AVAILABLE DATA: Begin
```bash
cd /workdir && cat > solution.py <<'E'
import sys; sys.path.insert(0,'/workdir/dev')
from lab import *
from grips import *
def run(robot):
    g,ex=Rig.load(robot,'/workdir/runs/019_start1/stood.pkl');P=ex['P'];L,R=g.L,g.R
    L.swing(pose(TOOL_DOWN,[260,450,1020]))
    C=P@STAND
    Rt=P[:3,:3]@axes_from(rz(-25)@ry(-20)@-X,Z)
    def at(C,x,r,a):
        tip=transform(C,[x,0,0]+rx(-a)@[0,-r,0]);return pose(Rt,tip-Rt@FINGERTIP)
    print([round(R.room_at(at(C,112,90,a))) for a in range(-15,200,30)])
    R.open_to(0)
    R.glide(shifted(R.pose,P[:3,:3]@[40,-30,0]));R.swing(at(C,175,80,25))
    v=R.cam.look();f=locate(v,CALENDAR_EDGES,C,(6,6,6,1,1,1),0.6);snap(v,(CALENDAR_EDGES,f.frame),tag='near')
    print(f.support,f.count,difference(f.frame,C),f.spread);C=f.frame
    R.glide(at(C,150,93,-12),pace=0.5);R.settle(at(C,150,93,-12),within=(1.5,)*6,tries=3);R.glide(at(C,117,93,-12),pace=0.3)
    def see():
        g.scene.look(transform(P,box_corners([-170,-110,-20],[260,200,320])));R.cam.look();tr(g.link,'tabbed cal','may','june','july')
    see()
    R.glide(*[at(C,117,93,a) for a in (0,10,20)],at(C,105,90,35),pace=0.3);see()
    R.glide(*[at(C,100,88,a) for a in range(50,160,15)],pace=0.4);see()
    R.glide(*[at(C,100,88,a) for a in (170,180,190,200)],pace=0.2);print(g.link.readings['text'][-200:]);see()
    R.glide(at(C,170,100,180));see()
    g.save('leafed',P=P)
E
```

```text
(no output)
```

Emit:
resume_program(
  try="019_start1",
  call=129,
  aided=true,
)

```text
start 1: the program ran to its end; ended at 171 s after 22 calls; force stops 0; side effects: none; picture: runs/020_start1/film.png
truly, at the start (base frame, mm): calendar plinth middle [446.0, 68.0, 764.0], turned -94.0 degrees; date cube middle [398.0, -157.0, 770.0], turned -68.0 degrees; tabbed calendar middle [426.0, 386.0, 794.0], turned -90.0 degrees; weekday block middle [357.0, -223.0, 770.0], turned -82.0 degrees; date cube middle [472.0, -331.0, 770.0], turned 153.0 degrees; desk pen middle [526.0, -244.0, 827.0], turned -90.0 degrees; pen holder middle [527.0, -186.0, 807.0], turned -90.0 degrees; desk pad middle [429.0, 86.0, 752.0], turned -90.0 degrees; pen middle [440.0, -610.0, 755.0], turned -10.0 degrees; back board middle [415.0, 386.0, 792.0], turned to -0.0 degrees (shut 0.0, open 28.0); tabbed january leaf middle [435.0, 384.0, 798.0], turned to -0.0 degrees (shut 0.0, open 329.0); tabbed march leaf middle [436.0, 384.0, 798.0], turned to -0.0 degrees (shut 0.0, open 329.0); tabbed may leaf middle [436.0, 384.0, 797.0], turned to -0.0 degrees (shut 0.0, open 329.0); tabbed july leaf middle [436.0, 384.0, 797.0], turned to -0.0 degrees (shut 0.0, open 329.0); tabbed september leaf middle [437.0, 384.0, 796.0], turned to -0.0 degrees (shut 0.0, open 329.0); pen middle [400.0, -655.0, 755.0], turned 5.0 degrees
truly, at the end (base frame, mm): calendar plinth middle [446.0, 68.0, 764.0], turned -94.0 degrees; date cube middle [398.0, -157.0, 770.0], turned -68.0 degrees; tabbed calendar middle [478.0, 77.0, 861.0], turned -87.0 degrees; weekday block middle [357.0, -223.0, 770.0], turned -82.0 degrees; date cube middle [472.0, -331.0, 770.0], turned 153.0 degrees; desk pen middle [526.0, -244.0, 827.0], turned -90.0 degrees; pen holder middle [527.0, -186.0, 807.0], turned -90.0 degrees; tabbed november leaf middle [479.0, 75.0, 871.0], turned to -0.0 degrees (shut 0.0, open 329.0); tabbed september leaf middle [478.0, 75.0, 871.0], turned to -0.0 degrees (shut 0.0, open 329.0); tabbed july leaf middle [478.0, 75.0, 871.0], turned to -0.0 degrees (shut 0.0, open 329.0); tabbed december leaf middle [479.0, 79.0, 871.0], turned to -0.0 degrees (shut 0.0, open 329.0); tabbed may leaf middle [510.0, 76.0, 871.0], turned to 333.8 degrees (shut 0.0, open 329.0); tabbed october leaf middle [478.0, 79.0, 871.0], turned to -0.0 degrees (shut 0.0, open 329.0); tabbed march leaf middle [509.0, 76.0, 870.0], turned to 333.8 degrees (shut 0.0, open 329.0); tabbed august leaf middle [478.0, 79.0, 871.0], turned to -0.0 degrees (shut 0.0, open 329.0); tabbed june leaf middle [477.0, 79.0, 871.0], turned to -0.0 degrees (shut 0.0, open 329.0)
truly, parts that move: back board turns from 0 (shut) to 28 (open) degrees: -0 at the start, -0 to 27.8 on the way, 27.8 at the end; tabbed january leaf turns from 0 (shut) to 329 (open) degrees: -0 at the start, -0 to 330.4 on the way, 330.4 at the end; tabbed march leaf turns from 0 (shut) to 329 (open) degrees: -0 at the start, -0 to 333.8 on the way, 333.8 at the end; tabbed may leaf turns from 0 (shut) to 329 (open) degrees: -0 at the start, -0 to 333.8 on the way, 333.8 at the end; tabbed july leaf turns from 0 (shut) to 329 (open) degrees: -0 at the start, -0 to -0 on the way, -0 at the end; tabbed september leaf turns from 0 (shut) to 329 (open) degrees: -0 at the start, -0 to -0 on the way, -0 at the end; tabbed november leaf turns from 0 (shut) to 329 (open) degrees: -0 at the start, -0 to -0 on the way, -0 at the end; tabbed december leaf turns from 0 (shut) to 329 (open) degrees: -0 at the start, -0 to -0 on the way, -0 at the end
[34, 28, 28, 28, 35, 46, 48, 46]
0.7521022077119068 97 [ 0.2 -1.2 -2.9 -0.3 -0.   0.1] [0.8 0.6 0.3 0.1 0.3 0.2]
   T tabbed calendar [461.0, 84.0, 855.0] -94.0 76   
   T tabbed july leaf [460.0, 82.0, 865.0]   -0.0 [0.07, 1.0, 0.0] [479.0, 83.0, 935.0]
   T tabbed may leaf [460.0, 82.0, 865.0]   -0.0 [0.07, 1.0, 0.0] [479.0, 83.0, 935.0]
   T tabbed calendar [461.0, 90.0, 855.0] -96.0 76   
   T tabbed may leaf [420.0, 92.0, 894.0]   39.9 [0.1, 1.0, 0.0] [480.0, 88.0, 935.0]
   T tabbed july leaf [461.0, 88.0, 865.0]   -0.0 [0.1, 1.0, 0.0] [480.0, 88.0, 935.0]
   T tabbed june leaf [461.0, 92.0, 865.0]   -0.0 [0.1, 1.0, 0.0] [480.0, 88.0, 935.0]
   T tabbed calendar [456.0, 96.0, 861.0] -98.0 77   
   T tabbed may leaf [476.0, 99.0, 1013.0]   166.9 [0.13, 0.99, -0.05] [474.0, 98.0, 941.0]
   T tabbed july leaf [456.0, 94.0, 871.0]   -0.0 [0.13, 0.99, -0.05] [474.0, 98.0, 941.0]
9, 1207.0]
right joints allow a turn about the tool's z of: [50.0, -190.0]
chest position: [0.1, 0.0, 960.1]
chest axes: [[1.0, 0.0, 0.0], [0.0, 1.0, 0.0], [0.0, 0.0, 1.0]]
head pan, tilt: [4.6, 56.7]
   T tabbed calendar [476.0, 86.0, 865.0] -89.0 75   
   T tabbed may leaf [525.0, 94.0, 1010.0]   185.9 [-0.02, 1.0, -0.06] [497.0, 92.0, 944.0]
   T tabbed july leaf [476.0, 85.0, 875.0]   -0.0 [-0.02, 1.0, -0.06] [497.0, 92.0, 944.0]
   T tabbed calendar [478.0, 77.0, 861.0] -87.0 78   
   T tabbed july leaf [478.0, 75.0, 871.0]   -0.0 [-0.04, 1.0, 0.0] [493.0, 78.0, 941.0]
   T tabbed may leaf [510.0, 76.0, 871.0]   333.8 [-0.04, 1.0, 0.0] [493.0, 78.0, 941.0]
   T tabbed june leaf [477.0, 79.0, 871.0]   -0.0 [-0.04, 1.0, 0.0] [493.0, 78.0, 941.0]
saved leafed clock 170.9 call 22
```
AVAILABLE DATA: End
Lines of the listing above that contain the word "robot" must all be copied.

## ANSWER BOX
def run(robot):
    g,ex=Rig.load(robot,'/workdir/runs/019_start1/stood.pkl');P=ex['P'];L,R=g.L,g.R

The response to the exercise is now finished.